Hazrat Khwaja Syed Mohammad Badshah Qadri-ul-Chishti Yamani Raichuri (1903 (1324 Hijri) – 1978), was a Sufi saint of the Qadiri and Chisti order in India, known commonly as Badshah Quadri or Badesha Qadri, who preached universal brotherhood and peace.

Badshah Qadri Is Also known As Quadeer Allah By His Followers.

Badshah Quadri was born in Raichur, Karnataka, India, during Bakrid on the 10th day of Dhul Hijja, on a Friday, to a Syed family which originally came from Yemen. His family trace their descent from Hasan ibn Ali, the first grandson of Muhammad.

At an early age, Badshah Quadri became a disciple of his paternal uncle Shah Nabi Mohiuddeen Quadri, of the Chisti order, who was then a renowned Chisti elder. He later became a disciple of Shaikh Karimullah Shah Qadri. Before Karimullah died, he passed the role of Pir, the leadership of the Quadeeriya and Chishti traditions, to Badshah Quadri.

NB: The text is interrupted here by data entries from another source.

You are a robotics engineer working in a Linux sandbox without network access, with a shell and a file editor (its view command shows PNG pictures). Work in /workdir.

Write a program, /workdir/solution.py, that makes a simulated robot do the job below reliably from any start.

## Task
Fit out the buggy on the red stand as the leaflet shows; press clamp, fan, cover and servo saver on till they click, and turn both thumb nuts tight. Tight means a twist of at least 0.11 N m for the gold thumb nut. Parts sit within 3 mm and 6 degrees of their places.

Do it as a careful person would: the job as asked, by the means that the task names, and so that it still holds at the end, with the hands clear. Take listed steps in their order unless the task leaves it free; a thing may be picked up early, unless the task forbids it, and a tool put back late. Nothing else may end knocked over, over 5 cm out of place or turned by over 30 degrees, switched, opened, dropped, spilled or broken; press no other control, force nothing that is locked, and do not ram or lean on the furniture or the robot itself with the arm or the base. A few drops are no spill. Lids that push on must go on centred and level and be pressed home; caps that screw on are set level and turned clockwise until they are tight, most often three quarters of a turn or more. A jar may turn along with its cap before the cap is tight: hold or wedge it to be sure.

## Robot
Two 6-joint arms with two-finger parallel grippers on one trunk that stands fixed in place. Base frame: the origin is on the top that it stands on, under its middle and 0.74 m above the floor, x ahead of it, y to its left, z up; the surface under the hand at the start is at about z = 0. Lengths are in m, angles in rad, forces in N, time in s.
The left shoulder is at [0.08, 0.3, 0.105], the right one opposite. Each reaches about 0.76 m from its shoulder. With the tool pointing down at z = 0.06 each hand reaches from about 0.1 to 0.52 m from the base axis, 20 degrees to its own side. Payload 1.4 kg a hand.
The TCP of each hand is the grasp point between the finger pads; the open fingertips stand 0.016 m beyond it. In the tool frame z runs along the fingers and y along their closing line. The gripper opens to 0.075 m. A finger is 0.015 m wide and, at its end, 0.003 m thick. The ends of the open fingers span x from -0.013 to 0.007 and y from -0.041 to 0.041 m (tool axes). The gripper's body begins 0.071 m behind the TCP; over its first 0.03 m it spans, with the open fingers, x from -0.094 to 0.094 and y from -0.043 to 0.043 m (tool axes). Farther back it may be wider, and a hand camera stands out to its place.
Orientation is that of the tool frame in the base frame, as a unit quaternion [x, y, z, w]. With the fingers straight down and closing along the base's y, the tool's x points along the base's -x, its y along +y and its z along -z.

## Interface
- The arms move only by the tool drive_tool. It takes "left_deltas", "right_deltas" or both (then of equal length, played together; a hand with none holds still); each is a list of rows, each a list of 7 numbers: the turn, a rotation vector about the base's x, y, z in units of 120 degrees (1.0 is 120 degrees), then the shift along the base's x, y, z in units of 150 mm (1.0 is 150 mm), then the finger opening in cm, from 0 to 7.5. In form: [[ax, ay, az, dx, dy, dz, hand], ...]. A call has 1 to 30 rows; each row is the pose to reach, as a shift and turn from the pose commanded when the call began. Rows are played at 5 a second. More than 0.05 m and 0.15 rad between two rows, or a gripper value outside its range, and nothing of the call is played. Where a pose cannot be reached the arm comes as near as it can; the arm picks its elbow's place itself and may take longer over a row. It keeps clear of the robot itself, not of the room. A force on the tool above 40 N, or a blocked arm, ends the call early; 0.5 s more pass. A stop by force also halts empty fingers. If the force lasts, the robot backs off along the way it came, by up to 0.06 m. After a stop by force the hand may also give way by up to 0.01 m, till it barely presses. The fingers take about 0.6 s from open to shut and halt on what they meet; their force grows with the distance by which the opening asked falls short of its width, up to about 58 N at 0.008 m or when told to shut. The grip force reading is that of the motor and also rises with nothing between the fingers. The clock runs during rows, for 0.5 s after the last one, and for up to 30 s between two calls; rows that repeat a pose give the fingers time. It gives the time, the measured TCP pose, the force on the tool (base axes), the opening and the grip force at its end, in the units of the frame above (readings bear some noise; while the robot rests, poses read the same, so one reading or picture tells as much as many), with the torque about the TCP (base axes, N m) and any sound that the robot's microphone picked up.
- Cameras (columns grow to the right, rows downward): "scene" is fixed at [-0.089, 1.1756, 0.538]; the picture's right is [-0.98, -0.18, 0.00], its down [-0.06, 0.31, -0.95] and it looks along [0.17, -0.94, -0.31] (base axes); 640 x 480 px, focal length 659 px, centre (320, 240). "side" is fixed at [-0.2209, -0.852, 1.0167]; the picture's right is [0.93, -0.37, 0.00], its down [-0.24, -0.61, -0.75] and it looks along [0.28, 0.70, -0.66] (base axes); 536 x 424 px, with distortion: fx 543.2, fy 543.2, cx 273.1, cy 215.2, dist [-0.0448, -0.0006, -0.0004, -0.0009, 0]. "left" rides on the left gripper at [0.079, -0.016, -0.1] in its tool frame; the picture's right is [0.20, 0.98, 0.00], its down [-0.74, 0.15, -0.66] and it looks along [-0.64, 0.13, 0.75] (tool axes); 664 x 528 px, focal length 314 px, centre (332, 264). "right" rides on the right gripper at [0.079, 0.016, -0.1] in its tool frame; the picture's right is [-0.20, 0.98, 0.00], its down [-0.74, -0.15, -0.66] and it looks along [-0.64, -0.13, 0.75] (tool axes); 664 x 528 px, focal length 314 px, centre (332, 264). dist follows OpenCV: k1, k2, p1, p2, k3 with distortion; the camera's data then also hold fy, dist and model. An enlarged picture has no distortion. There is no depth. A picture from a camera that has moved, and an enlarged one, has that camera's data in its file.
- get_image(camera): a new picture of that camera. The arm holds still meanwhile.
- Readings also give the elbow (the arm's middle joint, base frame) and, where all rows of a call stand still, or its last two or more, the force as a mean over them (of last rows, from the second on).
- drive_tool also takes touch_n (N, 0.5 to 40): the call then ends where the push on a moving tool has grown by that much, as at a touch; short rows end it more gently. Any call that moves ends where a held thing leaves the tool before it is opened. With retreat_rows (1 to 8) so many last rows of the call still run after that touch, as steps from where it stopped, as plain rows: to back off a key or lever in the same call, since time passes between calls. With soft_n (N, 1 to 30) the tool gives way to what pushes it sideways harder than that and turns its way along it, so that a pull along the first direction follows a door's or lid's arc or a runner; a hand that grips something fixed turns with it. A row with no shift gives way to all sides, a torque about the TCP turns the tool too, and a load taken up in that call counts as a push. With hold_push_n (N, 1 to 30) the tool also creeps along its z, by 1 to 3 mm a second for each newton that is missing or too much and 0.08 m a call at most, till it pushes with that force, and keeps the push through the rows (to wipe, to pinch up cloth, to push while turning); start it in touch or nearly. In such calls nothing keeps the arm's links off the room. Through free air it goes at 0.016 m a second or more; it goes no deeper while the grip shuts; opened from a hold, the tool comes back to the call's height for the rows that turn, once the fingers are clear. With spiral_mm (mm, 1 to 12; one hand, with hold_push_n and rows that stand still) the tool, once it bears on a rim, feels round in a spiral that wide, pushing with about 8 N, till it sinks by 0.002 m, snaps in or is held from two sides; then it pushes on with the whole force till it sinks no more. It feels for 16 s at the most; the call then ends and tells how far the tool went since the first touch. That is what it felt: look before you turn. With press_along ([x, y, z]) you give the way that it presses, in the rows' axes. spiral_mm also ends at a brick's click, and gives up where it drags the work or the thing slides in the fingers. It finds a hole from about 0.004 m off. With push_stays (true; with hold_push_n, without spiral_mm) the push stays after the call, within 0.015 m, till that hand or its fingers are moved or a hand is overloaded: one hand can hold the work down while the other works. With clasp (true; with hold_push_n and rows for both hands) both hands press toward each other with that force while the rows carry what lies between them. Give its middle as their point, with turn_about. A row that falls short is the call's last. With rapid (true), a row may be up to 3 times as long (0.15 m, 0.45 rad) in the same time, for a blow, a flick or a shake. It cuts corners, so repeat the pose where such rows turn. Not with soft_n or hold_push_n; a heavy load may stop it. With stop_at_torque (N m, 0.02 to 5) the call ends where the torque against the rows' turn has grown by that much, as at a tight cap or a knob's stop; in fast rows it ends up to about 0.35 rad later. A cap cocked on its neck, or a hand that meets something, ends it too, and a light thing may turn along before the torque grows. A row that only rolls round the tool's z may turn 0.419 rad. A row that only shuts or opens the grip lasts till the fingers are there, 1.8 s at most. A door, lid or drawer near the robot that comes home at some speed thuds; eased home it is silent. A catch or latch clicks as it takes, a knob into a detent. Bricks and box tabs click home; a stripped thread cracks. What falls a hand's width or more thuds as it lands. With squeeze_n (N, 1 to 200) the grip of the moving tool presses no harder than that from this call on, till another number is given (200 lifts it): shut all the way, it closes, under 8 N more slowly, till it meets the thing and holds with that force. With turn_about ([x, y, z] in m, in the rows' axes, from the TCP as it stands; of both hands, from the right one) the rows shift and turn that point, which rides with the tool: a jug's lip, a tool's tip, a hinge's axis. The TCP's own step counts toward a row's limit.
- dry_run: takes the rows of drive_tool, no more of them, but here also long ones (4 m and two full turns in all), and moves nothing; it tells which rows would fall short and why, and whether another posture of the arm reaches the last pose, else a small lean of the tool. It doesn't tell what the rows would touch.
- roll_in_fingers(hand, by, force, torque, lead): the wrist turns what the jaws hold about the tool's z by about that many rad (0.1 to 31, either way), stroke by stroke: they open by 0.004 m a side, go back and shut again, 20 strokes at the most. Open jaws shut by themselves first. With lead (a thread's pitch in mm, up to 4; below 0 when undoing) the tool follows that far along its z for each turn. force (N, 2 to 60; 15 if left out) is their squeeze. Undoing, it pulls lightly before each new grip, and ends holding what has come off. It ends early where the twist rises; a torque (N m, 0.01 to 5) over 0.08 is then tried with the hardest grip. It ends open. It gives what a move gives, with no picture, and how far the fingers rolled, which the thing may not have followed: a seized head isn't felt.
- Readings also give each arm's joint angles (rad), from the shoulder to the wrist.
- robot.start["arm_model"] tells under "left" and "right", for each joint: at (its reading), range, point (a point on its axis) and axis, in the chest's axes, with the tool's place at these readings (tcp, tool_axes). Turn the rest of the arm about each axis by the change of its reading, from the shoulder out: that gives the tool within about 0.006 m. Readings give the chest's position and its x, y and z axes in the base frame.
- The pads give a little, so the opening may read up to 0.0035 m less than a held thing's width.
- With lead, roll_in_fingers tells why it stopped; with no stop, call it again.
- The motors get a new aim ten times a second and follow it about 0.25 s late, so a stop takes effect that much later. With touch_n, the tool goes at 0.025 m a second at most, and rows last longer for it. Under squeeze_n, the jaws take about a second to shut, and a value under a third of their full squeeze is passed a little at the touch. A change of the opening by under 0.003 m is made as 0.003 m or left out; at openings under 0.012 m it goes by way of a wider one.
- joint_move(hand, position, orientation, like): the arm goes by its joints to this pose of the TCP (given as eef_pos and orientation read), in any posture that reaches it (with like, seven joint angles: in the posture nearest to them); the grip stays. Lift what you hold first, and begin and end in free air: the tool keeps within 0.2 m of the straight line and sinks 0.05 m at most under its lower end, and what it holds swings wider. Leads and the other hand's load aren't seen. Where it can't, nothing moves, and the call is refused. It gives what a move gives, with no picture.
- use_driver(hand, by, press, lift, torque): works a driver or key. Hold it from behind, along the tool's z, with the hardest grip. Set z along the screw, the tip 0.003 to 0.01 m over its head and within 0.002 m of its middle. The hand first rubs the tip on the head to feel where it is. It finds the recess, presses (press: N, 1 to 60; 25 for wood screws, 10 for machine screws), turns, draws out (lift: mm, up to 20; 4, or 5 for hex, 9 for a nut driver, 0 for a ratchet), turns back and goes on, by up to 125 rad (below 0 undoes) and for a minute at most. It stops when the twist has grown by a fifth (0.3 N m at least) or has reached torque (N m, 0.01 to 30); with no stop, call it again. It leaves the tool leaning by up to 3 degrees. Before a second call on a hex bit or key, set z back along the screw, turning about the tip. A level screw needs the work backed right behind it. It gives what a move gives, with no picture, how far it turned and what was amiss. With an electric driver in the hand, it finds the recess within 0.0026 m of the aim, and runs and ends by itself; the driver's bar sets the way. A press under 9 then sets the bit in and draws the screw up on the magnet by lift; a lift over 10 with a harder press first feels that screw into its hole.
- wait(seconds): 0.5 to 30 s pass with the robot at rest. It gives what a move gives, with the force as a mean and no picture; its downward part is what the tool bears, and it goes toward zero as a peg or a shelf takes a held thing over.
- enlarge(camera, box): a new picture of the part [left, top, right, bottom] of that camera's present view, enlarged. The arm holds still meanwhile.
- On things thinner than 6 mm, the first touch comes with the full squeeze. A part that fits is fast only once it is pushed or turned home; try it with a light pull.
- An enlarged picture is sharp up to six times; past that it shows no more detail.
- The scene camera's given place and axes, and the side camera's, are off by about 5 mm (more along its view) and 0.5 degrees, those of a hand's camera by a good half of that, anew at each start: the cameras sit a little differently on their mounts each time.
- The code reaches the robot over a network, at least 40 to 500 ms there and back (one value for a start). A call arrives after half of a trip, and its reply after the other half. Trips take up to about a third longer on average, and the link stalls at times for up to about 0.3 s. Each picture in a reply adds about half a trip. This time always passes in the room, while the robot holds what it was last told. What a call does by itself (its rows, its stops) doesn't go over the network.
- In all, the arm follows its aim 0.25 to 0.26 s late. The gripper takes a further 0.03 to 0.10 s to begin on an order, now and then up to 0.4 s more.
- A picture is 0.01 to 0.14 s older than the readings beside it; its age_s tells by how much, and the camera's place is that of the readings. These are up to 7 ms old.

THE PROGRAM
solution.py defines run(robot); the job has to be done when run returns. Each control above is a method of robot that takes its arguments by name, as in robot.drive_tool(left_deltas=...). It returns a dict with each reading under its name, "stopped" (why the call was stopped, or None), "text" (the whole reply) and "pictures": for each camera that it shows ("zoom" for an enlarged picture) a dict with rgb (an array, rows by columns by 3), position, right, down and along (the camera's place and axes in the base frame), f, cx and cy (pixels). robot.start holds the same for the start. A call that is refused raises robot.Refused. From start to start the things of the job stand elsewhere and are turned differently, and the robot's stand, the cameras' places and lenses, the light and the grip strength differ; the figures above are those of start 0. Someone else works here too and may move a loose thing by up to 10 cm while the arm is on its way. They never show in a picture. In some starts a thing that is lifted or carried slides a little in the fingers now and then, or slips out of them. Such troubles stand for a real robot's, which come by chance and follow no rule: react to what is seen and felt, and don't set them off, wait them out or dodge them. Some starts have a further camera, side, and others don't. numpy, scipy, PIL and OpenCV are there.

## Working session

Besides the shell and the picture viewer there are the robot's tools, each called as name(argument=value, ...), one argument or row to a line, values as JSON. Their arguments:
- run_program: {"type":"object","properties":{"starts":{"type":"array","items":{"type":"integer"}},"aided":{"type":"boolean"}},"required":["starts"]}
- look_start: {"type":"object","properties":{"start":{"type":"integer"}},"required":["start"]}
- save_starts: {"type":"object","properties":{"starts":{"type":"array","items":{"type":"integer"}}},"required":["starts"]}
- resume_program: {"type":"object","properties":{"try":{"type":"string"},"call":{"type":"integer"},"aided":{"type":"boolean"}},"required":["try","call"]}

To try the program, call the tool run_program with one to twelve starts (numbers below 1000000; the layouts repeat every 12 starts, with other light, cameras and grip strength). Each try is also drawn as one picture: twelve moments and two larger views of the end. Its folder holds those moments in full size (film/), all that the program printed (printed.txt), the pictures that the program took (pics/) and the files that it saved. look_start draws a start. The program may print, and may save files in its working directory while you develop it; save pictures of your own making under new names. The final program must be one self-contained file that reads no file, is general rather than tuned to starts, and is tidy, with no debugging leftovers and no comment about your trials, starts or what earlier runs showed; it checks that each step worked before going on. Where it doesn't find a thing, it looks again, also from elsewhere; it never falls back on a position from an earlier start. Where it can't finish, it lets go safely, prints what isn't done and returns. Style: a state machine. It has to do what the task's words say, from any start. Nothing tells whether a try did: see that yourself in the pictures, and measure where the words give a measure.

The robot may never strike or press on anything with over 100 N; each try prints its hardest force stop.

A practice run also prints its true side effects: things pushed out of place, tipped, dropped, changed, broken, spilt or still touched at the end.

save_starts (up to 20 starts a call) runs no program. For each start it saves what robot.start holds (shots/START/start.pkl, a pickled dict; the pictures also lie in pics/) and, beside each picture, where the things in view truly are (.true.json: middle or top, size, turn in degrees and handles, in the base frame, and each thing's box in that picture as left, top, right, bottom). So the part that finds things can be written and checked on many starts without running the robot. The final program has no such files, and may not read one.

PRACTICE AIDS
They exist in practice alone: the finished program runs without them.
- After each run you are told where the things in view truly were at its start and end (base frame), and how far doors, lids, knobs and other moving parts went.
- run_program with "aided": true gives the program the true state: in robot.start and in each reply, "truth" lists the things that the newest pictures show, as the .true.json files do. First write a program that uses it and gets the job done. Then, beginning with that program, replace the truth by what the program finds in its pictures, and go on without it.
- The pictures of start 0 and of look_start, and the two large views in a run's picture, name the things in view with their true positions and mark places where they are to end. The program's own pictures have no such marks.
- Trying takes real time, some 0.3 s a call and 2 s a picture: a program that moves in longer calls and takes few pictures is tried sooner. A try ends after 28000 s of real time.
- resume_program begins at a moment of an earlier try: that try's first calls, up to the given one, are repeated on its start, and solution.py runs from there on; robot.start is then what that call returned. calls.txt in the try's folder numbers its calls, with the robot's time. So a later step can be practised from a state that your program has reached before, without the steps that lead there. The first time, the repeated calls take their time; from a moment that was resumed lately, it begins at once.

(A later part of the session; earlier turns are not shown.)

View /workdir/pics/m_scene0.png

Badshah Quadri is entombed in Halkatta Shareef outside of Wadi in the Gulbarga District of Karnataka. His work is continued there by his son and successor(currently his grandson Syed Abu Turab shah Quadri) . There is an annual festival or urs for Badesha Quadri and thousands of his followers travel to Halkatta Shareef for it. The urs marks the anniversary of the saint's death. The term urs literally means wedding with the divine.